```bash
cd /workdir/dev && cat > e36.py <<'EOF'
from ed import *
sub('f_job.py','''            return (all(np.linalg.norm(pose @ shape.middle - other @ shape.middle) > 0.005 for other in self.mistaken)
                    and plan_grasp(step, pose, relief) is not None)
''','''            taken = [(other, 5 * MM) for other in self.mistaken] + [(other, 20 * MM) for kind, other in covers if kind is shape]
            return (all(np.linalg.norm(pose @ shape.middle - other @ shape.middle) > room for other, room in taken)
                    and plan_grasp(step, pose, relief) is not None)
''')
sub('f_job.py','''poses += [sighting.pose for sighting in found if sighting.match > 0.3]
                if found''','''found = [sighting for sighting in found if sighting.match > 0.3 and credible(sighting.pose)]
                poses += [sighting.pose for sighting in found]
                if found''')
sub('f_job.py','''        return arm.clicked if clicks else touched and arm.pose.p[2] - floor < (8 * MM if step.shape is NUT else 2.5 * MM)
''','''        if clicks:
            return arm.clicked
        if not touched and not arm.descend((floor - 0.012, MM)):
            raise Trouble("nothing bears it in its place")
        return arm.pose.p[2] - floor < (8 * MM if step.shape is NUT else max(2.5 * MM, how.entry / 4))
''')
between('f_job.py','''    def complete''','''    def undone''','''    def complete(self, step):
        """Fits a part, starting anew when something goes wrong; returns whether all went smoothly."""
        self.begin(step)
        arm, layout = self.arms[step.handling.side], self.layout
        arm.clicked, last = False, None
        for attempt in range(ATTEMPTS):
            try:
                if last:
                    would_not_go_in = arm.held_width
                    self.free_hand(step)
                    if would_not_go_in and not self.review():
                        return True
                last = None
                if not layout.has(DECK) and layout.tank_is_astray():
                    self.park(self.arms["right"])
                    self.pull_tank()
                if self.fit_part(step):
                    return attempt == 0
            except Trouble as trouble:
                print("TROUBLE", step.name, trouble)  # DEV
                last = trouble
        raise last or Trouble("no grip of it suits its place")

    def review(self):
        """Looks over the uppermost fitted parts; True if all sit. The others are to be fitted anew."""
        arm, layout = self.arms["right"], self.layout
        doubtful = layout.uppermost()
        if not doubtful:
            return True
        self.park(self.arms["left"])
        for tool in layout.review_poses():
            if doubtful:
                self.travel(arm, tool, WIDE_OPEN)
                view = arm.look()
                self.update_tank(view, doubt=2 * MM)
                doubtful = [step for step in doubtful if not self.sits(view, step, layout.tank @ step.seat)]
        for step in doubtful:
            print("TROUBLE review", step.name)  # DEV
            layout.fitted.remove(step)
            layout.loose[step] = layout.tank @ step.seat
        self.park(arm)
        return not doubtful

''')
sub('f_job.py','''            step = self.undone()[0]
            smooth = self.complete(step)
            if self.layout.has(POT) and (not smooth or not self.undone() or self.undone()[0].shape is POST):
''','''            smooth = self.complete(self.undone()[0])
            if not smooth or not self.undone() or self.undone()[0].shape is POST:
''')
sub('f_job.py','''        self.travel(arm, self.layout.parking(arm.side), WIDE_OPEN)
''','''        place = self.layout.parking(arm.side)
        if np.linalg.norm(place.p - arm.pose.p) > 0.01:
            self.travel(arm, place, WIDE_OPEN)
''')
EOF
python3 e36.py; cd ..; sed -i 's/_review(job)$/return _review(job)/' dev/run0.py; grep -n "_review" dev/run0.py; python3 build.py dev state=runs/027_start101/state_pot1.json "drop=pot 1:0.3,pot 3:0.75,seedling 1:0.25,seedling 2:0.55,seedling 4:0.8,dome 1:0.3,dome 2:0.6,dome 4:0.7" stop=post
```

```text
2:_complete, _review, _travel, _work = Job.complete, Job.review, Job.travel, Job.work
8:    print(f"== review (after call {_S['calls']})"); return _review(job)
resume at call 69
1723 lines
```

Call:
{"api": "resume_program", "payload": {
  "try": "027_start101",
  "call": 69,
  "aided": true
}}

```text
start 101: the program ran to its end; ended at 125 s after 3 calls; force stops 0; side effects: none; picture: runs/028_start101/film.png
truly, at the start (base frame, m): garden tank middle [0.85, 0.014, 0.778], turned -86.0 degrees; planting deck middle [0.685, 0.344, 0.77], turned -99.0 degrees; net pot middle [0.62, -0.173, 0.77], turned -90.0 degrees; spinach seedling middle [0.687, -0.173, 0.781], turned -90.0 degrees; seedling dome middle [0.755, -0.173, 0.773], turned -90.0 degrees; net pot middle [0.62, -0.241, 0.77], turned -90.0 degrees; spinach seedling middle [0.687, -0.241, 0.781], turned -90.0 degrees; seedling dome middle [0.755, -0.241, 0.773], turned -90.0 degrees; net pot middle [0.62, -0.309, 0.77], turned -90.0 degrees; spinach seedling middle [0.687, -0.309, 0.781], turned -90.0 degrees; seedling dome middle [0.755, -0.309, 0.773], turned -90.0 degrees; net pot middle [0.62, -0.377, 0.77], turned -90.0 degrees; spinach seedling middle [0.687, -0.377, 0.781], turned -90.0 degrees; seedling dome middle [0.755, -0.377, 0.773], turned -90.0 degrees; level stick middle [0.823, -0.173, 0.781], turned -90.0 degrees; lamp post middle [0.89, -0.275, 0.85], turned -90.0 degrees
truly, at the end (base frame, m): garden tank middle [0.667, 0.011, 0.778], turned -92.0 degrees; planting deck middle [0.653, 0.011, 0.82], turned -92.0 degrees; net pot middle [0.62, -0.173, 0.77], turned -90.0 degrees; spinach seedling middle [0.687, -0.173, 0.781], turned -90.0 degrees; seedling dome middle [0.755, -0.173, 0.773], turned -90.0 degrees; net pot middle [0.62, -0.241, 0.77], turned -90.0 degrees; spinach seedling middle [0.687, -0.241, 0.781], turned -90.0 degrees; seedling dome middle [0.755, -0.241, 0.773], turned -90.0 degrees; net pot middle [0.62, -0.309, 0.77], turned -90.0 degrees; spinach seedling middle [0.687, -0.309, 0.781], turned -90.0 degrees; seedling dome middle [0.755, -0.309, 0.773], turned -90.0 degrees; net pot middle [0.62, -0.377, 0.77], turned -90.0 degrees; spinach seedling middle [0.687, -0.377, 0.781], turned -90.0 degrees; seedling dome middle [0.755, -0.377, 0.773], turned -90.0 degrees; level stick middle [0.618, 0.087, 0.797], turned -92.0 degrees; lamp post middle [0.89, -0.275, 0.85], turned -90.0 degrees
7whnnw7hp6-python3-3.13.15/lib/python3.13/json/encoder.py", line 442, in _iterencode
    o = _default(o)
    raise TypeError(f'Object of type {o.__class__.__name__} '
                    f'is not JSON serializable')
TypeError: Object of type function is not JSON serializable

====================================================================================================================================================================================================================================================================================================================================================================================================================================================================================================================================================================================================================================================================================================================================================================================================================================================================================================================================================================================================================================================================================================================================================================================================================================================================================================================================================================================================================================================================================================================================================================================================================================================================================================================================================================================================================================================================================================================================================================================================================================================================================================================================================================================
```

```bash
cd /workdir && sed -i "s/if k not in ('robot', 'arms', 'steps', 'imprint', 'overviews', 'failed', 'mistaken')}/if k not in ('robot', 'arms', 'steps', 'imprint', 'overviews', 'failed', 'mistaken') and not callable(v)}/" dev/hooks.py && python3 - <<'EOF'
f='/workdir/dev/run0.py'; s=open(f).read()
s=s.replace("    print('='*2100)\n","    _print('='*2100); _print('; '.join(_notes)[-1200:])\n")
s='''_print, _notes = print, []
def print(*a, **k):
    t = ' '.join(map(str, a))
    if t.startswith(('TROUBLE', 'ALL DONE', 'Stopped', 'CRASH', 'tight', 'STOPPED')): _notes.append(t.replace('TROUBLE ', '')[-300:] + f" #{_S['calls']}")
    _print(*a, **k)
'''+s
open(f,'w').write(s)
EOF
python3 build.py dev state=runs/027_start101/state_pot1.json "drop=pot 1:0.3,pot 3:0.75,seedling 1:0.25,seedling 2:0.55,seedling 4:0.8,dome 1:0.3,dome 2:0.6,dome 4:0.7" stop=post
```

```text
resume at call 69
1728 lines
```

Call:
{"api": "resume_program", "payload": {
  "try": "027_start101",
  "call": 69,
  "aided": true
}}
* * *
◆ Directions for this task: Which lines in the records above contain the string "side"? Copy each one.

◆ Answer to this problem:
        arm, layout = self.arms[step.handling.side], self.layout
sub('f_job.py','''        self.travel(arm, self.layout.parking(arm.side), WIDE_OPEN)
''','''        place = self.layout.parking(arm.side)
start 101: the program ran to its end; ended at 125 s after 3 calls; force stops 0; side effects: none; picture: runs/028_start101/film.png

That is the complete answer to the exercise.